Vroom Stock Forecast: Vroom, Inc. is an online platform used for buying and selling second-hand cars in the United States.
The company is committed to making the sales experience convenient and easy, with lower prices, better warranties, and no need to haggle over the fine print. They’ll even ship the car to you at no extra cost.
Is Vroom Stock A Buy?
Vroom didn’t have a great fourth quarter in 2020, with the firm missing its earnings-per-share expectations, and only narrowly beating analyst’s revenue forecasts. However, the company turned things round this time, and its first quarter results for fiscal 2021 were much improved.
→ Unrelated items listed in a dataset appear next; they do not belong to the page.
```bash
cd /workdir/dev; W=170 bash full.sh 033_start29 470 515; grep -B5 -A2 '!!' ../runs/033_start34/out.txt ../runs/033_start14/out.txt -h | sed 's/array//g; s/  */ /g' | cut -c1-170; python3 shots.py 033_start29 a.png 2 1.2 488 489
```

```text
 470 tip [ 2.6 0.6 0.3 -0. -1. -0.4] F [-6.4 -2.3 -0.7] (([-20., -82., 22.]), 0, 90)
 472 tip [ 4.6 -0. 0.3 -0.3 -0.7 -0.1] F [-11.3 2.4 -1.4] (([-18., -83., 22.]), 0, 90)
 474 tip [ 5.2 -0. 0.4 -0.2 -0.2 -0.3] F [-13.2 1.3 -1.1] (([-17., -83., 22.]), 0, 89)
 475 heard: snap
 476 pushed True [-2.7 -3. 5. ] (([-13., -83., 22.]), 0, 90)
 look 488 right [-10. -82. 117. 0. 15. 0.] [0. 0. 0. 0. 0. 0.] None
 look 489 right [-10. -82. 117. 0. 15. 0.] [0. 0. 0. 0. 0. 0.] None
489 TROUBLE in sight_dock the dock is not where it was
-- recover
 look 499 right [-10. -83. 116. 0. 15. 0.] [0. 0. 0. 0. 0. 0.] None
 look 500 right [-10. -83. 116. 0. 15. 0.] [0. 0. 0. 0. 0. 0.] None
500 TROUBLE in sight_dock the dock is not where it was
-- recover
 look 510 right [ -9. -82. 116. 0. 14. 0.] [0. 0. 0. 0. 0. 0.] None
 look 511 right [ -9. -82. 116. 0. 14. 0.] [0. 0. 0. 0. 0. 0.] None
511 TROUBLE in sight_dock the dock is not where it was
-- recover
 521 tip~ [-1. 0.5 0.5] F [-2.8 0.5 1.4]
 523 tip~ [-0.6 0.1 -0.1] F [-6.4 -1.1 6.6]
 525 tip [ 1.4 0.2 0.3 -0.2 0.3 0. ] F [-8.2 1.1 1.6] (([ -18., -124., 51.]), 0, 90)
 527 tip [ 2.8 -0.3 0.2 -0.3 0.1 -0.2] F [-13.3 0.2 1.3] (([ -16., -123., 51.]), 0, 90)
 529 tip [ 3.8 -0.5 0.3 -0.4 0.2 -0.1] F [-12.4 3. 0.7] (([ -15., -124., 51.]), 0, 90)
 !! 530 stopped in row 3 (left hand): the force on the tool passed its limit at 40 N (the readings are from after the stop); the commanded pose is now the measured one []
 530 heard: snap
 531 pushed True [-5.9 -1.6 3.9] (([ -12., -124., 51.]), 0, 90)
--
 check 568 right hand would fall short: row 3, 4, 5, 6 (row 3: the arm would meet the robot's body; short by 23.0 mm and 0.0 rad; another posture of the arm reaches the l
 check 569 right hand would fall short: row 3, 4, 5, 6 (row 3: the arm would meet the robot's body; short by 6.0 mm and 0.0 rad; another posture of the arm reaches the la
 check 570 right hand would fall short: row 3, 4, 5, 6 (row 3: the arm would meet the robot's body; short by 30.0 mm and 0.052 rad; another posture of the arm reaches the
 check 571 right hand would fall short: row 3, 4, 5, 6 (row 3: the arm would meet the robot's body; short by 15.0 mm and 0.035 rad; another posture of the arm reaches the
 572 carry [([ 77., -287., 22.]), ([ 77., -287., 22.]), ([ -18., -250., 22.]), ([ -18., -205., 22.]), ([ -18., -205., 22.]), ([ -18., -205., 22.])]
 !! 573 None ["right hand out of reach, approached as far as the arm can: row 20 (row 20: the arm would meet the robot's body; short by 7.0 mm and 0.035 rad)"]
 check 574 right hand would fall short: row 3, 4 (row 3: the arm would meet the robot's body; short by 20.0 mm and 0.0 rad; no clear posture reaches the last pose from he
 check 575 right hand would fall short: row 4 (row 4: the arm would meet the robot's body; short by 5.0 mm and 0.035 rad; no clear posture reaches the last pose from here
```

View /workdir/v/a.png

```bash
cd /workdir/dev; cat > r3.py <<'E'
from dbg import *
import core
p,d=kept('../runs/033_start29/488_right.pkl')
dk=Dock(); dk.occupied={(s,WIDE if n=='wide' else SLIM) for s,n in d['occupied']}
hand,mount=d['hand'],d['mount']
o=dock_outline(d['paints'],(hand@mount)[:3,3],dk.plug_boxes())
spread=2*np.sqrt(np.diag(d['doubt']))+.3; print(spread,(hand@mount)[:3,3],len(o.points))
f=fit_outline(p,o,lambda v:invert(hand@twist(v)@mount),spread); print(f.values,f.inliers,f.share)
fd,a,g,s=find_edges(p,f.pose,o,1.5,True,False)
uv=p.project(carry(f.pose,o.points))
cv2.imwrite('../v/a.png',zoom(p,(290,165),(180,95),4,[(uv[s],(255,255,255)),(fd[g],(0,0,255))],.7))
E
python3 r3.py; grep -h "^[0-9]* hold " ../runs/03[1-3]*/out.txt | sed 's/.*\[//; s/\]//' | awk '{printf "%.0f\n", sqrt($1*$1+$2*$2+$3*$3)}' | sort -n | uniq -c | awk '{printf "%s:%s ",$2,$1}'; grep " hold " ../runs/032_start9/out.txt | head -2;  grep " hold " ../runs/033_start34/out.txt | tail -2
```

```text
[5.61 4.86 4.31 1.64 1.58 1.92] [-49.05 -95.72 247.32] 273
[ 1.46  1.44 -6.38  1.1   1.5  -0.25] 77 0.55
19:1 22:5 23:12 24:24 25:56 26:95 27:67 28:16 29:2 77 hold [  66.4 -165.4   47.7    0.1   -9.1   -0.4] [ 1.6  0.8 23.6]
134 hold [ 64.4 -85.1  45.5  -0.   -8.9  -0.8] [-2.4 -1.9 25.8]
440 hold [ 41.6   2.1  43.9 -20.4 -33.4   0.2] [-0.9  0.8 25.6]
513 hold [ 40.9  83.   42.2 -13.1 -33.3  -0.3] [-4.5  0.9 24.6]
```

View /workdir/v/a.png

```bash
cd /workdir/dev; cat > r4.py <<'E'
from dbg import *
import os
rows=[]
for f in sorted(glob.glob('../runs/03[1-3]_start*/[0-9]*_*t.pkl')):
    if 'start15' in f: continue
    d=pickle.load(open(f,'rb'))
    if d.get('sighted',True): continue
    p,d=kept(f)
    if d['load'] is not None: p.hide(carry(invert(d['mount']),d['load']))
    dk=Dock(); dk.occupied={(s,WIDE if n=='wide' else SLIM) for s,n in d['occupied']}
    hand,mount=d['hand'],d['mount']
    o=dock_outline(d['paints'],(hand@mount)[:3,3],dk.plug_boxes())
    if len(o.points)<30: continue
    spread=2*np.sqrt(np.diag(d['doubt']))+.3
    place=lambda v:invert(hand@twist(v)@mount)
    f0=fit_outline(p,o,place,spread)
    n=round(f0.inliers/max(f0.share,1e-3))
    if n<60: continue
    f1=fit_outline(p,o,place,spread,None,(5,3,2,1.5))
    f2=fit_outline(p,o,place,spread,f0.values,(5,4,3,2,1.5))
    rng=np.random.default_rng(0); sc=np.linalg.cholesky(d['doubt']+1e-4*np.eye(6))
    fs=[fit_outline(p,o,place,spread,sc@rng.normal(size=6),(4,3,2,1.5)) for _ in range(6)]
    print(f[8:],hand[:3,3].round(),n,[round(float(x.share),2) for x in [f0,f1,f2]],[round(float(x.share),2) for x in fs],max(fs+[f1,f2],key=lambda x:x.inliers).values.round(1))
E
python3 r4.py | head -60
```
Revenue increased 57% year-on year from $74.2 million to $591 million, and its Non-GAAP EPS of -$0.57 beat by $0.05. Its e-commerce platform saw 15,504 units sold – a 96% increase year-on-year – making a gross profit increase of 123% at $31.8 million.
Other highlights for the quarter included Vroom’s acquisition of the AI-powered vehicle information business CarStory, and an increase in total wholesale units sold.
The Business Model
Vroom isn’t actually a peer-to-peer marketplace; the company itself buys and sells on automobiles, refurbishing and reconditioned them in the process.
Looked at this way, Vroom’s business is really one of arbitrage, with its profit ultimately lying in the space between the purchase prices it pays for the cars it sources, and the retail price – minus expenses – it makes in return.
True, this might not seem much different from any other enterprise, but for Vroom this means that its unit economics are essentially the be-all and end-all of its business.
Interestingly, the gross profit Vroom made on each vehicle sale in 2020 actually went down because of poor selling margins, although its total gross profits in the vehicle e-commerce segment grew 42.6% because of increased numbers of cars sold. However, better-than-expected growth in financing and warranty profits meant that its profits in the total e-commerce sector went up by 89.4%.
This isn’t particularly reassuring. Add-on sales like warranties and insurance products will always be good profit drivers, but declining margins on actual vehicle sales is a worrying development.
That said, Vroom’s purchase of CarStory could make a telling difference here. CarStory analyses market data for the used-car industry, and leverages AI-enabled technology to generate data science insights into a vast number of key market metrics.
Vroom will use this data to manage its inventory and inform it on the best way to optimize purchase and sales strategy. Superior pricing algorithms and predictive market data should give Vroom the edge it needs in a sometimes complicated and opaque arena.
Financial Health
Based on some important financial multiples, Vroom stock looks to offer a solid buying opportunity.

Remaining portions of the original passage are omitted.